Keep the Internet free

Mozione approvata

Mozione approvata all’assemblea della FICEDL

Contro il fascismo imperante, per l’autogestione delle reti e della vita

La recente vicenda che ha colpito Autistici/Inventati mette in evidenza come la protervia del potere non abbia più alcun limite. Il carattere autoritario-xenofobo-antiproletario-guerrafondaio-imperialista dell’amministrazione USA era già ben noto. Ma questo ulteriore passaggio — l’assimilazione di A/I ad un’organizzazione terroristica — segna ancora di più la arroganza con la quale il governo degli USA voglia colpire l’antifascismo. Infatti le sanzioni contro A/I prendono spunto dalla messa fuori legge di un’associazione informale come ANTIFA, identificata — forzando l’evidenza — come un’organizzazione terroristica. Antifa negli USA, come in tutto il mondo, non è un’organizzazione bensì un comune sentire (e agire) di tutte e tutti coloro che lottano in prima persona contro ogni forma di autoritarismo, per la più piena libertà e autonomia per tutte e tutti.

Questo lega le vicende attuali alle recenti vicende che hanno visto la persecuzione delle antifasciste e degli antifascisti in Ungheria, in Germania (vedi la persecuzione della Rote Hilfe) e in altre parti del mondo.

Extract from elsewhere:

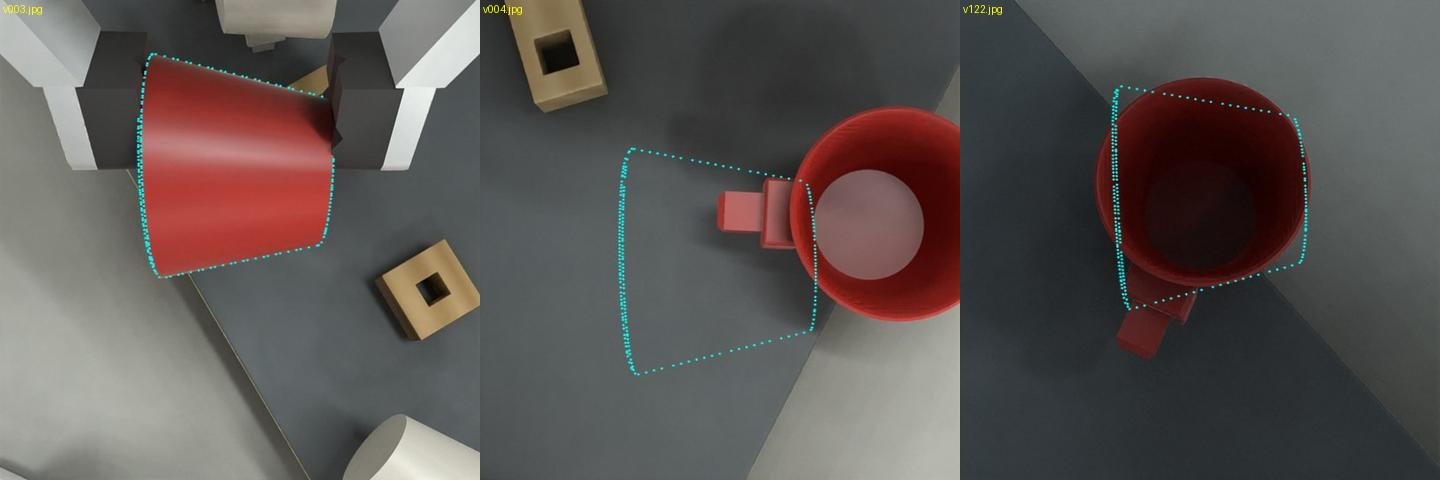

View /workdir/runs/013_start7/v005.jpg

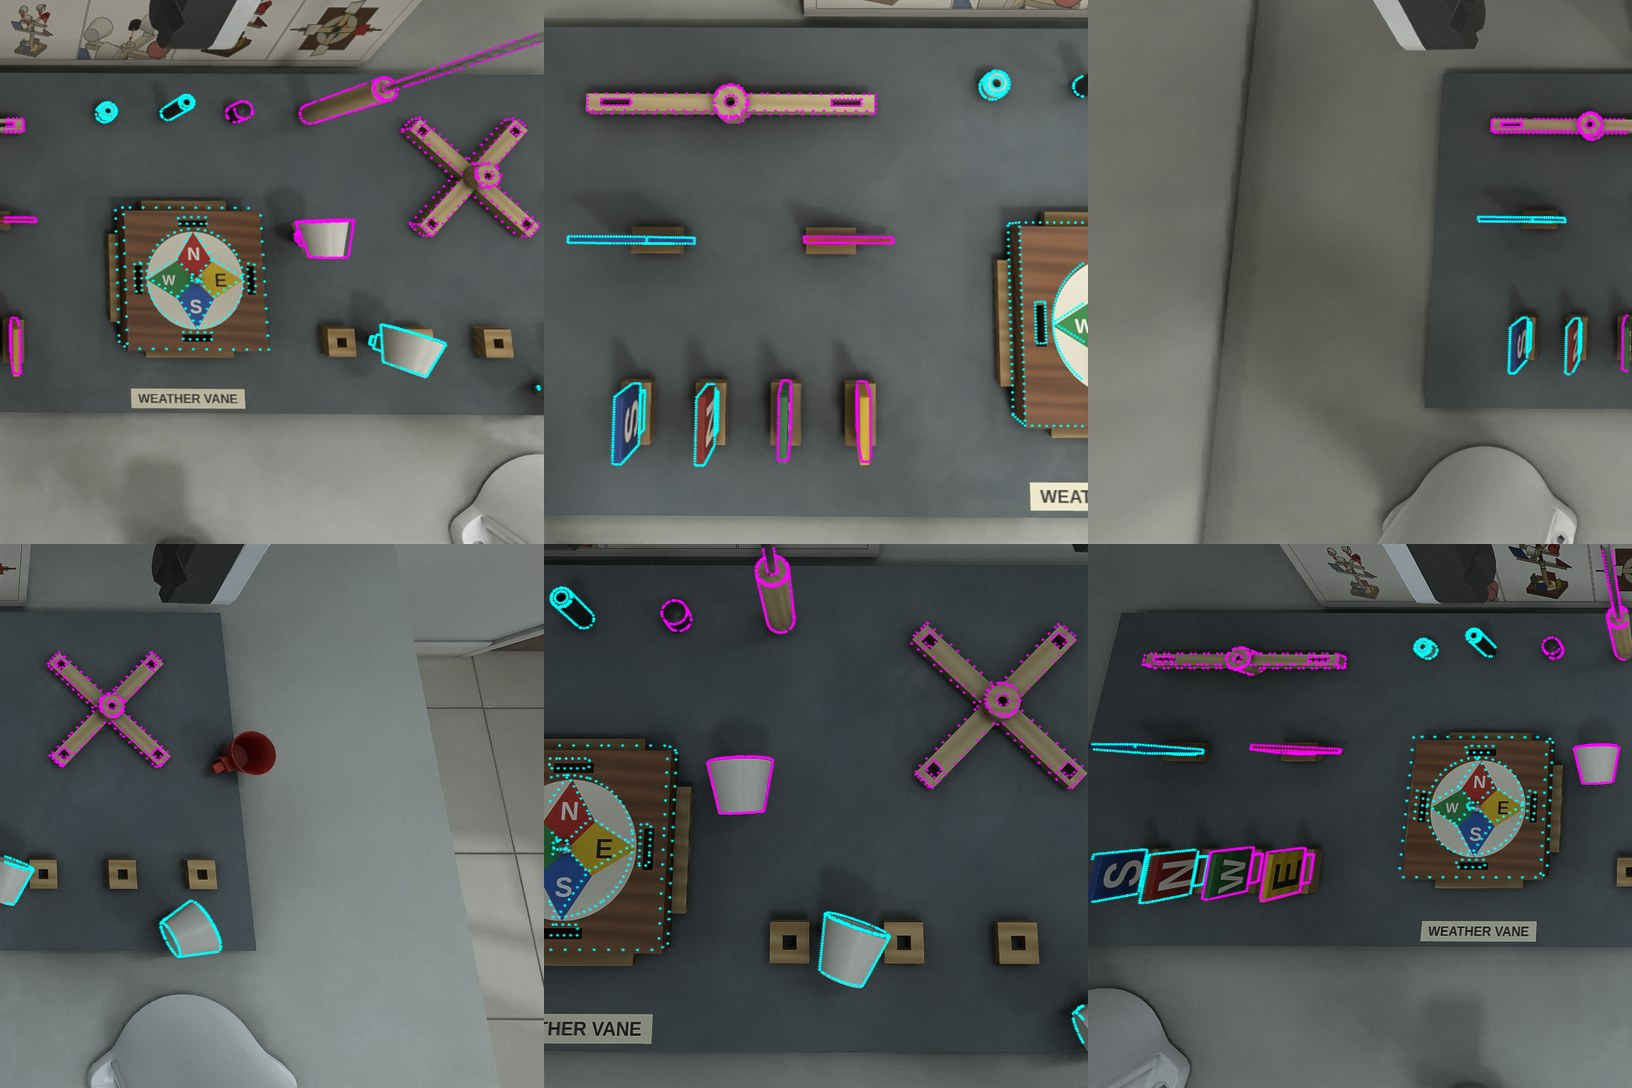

Colpire l’antifascismo è la traccia attraverso la quale molti governi vogliono colpire qualsiasi istanza attiva che si muova col metodo dell’autogestione e abbia come obiettivo la libertà e la giustizia sociale.

La solidarietà è la nostra arma per contrastare queste strategie. Contemporaneamente dobbiamo dedicare i nostri sforzi a comprendere come evolve lo scenario nel quale operiamo.

Ci vogliono ridurre alla clandestinità e, di conseguenza, al silenzio. Togliendoci l’accesso legittimo agli spazi pubblici del WEB e criminalizzando qualsiasi manifestazione pubblica.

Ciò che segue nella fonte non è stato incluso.